Economic stagnation and labor militancy in the 1960s and ’70s
After 1963, when the Socialist Party entered government, an increasing number of political appointments were made in the firms and agencies of the public sector, and trade unions became more powerful. Soon inflation began creeping up once again, as governments printed money to pay for higher wages and welfare. Many firms had to be rescued by the IRI at public expense, the balance of payments deteriorated, and the official economy began to slow down, although the black-market economy of domestic textile workers and self-employed artisans, among others, continued to flourish.
This economic slump led to the “hot autumn” of 1969, a season of strikes, factory occupations, and mass demonstrations throughout northern Italy, with its epicenter at Fiat in Turin. Most stoppages were unofficial, led by workers’ factory committees or militant leftist groups rather than by the (party-linked) trade unions. The protests were not only about pay and work-related matters but also about conditions outside the factory, such as housing, transport, and pensions, and they formed part of a more general wave of political and student protest, including opposition to the Vietnam War.
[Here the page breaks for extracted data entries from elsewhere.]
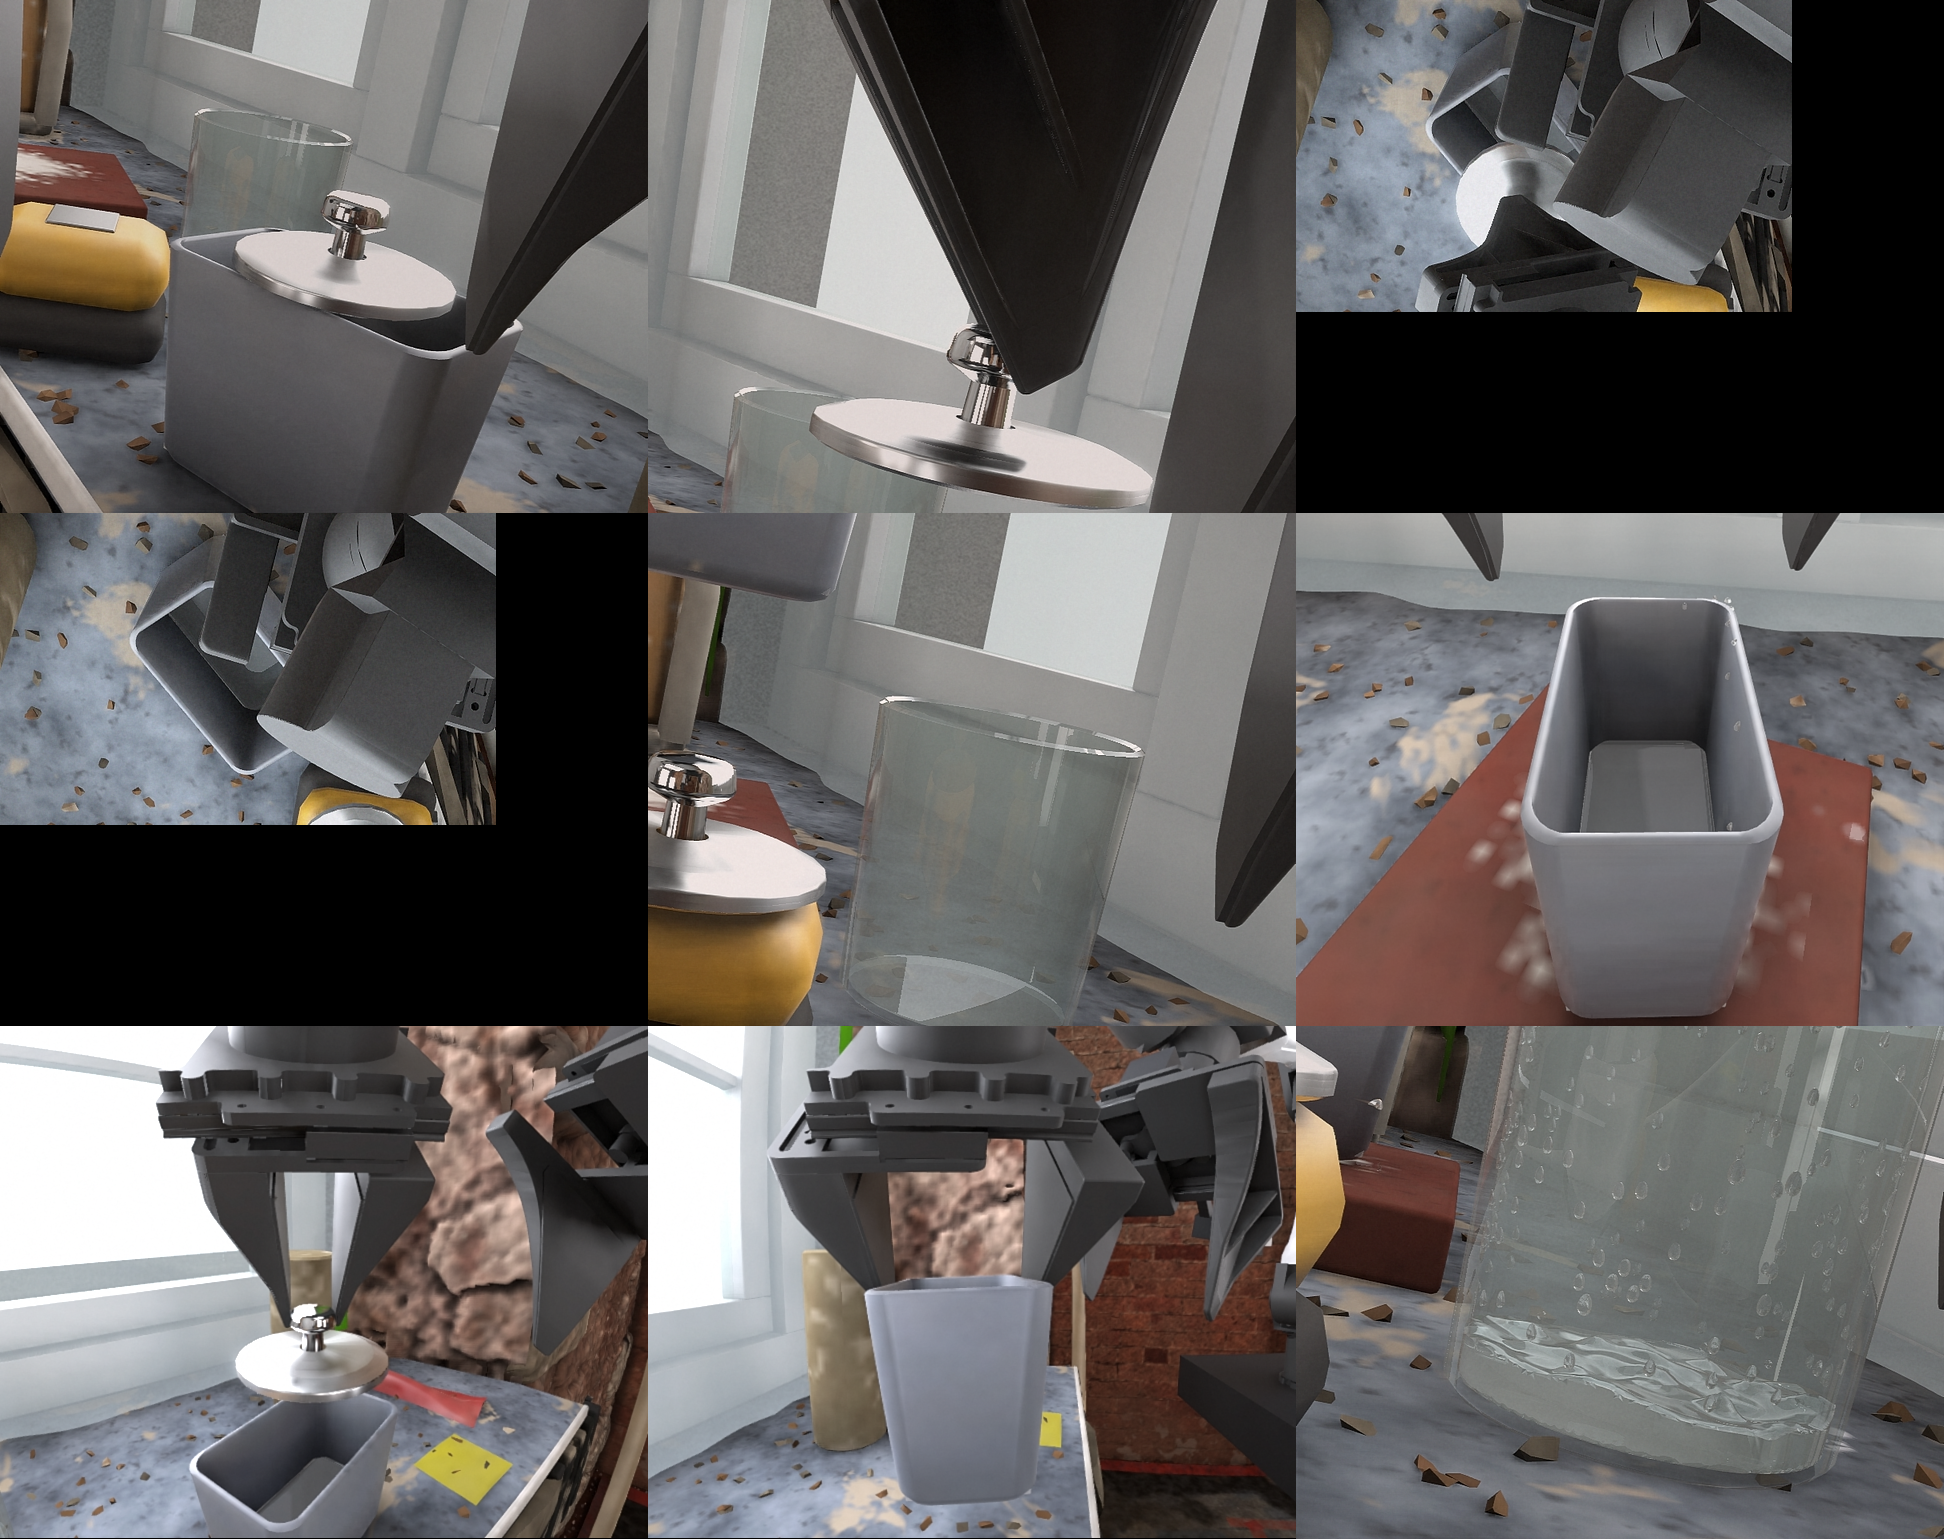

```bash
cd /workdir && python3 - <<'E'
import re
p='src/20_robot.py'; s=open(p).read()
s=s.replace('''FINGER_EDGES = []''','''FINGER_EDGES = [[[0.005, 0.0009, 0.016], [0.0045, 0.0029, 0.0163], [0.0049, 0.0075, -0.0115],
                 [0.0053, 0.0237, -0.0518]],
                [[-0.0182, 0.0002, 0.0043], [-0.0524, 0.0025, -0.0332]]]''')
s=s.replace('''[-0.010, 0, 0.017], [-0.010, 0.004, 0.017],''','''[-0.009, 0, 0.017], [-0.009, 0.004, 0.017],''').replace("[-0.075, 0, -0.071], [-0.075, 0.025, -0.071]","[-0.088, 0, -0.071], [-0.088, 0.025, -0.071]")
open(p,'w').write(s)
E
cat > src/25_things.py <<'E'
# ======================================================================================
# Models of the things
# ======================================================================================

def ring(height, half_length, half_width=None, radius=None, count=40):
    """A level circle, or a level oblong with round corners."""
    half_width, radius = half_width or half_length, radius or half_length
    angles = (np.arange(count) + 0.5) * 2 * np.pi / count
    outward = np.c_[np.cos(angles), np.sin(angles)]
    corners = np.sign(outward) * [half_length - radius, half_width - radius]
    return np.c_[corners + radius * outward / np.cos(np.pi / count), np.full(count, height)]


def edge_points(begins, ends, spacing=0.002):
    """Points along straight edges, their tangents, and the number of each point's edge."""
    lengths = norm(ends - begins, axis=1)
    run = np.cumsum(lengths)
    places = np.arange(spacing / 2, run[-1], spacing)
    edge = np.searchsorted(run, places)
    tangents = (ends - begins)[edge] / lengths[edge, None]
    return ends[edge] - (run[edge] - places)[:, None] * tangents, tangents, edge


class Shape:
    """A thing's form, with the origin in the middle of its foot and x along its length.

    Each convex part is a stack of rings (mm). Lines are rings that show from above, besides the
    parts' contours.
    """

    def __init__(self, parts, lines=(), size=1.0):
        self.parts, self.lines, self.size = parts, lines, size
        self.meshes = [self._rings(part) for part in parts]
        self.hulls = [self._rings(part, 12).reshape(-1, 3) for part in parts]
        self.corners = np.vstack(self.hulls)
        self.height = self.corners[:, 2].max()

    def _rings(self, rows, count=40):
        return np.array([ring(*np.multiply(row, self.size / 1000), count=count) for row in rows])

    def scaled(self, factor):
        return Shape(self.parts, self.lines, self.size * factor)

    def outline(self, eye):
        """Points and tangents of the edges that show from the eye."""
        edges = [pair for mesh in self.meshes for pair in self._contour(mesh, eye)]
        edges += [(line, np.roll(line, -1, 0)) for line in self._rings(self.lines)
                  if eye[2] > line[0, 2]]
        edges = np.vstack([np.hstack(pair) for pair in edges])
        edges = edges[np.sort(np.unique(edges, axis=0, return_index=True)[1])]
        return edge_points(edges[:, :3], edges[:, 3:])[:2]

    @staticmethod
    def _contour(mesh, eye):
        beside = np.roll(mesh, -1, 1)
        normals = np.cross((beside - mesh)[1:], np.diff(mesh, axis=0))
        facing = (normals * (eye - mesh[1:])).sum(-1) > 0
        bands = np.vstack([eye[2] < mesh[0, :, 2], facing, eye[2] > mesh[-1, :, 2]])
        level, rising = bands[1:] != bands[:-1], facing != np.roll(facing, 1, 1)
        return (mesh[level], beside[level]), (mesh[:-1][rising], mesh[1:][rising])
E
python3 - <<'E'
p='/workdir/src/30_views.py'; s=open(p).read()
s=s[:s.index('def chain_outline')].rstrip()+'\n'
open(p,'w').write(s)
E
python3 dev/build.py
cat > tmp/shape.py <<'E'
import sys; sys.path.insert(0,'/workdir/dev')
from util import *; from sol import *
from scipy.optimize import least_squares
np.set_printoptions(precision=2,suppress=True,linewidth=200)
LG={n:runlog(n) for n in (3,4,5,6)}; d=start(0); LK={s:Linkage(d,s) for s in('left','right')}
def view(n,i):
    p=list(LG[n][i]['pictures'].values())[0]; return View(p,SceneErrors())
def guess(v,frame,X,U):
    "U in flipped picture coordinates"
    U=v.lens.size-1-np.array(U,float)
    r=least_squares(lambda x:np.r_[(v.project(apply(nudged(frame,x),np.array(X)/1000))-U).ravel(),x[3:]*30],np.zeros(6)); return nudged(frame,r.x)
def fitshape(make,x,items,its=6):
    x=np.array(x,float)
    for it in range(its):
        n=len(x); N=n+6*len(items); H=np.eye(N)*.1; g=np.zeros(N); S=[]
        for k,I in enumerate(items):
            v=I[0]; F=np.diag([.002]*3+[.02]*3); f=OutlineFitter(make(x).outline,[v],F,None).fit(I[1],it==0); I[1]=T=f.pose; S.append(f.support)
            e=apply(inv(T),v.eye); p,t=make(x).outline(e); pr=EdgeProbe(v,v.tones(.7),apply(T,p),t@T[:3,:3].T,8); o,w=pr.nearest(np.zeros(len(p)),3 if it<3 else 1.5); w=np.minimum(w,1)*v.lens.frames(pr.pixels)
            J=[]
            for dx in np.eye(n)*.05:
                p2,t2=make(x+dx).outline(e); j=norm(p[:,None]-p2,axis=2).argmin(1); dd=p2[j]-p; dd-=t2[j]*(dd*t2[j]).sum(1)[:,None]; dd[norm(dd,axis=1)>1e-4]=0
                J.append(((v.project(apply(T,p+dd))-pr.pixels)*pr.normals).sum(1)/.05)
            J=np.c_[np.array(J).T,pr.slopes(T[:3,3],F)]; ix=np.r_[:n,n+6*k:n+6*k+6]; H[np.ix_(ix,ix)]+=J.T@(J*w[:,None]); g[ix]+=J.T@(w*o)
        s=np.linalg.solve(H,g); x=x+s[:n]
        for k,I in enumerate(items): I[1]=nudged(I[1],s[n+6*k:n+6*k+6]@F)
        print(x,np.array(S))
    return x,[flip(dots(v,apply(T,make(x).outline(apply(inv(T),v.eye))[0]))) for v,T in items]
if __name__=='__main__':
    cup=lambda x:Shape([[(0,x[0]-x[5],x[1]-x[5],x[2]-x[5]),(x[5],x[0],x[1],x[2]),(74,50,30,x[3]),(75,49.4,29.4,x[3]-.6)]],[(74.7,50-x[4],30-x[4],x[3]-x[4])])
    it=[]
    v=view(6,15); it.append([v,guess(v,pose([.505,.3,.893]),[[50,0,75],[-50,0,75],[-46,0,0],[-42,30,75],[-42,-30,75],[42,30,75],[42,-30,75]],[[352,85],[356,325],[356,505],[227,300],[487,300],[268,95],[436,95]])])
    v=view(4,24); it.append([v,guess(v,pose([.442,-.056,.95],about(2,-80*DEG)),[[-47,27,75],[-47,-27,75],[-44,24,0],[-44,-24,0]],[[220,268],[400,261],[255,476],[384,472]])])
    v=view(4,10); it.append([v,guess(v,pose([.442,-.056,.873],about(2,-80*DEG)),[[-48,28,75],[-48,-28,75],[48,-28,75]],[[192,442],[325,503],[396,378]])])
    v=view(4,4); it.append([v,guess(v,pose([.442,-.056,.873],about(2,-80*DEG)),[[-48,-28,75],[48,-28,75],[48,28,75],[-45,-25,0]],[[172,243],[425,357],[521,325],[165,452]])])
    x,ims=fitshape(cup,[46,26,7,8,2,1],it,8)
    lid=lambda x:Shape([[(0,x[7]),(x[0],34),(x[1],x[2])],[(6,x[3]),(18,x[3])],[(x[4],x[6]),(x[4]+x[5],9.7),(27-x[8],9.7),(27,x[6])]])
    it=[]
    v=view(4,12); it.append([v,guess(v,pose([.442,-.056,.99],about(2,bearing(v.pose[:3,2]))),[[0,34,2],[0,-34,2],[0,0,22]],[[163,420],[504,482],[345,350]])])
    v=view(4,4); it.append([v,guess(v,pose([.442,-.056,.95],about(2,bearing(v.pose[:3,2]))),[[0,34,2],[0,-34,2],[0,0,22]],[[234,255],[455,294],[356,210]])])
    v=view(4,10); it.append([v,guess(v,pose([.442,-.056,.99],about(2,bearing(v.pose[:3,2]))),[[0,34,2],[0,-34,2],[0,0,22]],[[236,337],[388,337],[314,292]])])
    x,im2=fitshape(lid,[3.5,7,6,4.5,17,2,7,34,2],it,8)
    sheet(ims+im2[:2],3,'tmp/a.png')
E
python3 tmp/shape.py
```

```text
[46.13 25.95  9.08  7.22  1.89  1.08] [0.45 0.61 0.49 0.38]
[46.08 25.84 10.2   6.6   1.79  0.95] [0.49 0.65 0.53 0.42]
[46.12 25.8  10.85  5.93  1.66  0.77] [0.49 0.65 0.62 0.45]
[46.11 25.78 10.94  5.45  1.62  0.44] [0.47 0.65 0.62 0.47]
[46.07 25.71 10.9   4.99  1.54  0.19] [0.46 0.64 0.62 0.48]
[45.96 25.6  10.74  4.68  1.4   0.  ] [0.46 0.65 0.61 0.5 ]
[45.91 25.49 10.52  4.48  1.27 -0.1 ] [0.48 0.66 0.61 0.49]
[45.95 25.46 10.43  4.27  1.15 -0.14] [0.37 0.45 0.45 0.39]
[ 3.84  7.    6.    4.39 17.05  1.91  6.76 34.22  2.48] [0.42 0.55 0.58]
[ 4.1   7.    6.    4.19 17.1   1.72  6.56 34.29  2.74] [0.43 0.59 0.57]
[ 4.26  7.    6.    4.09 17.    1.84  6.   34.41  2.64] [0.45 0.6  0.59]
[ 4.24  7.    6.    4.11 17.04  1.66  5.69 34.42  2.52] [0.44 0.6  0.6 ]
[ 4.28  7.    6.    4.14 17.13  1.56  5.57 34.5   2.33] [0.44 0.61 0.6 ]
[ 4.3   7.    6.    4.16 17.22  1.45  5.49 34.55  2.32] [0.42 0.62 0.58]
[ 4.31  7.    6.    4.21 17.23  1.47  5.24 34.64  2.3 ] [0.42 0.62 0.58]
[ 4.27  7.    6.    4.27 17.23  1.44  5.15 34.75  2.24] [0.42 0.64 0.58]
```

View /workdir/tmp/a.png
The stoppages forced employers to grant large pay raises—at least 15 percent—and factory councils were set up in nearly all major plants. Often, migrant urban newcomers were at the head of the struggles. In 1970, legislation—the Statute of the Workers—ratified these developments and established rights never before codified in law. In 1975 most pay scales were indexed to inflation on a quarterly basis for wage and salary earners, thus guaranteeing the big pay raises of the previous few years. Jobs too were virtually guaranteed in the official economy, and trade unions became influential on a host of planning bodies. The firing of workers became extremely difficult in many sectors.
Labour militancy continued throughout most of the 1970s, often led by unofficial “autonomous” unions. Many firms therefore chose to restructure themselves into smaller units employing part-time or unofficial workers on piece rates, who could be dismissed easily and did not enjoy guaranteed wages. This was particularly true in the areas of textile production and light engineering. Unemployment rose sharply, especially among the young. By 1977 there were one million unemployed people under age 24. Inflation continued, aggravated by the increases in the price of oil in 1973 and 1979. The budget deficit became permanent and intractable, averaging about 10 percent of the gross domestic product (GDP), higher than any other industrial country. The lira fell steadily, from 560 lire to the U.S. dollar in 1973 to 1,400 lire in 1982.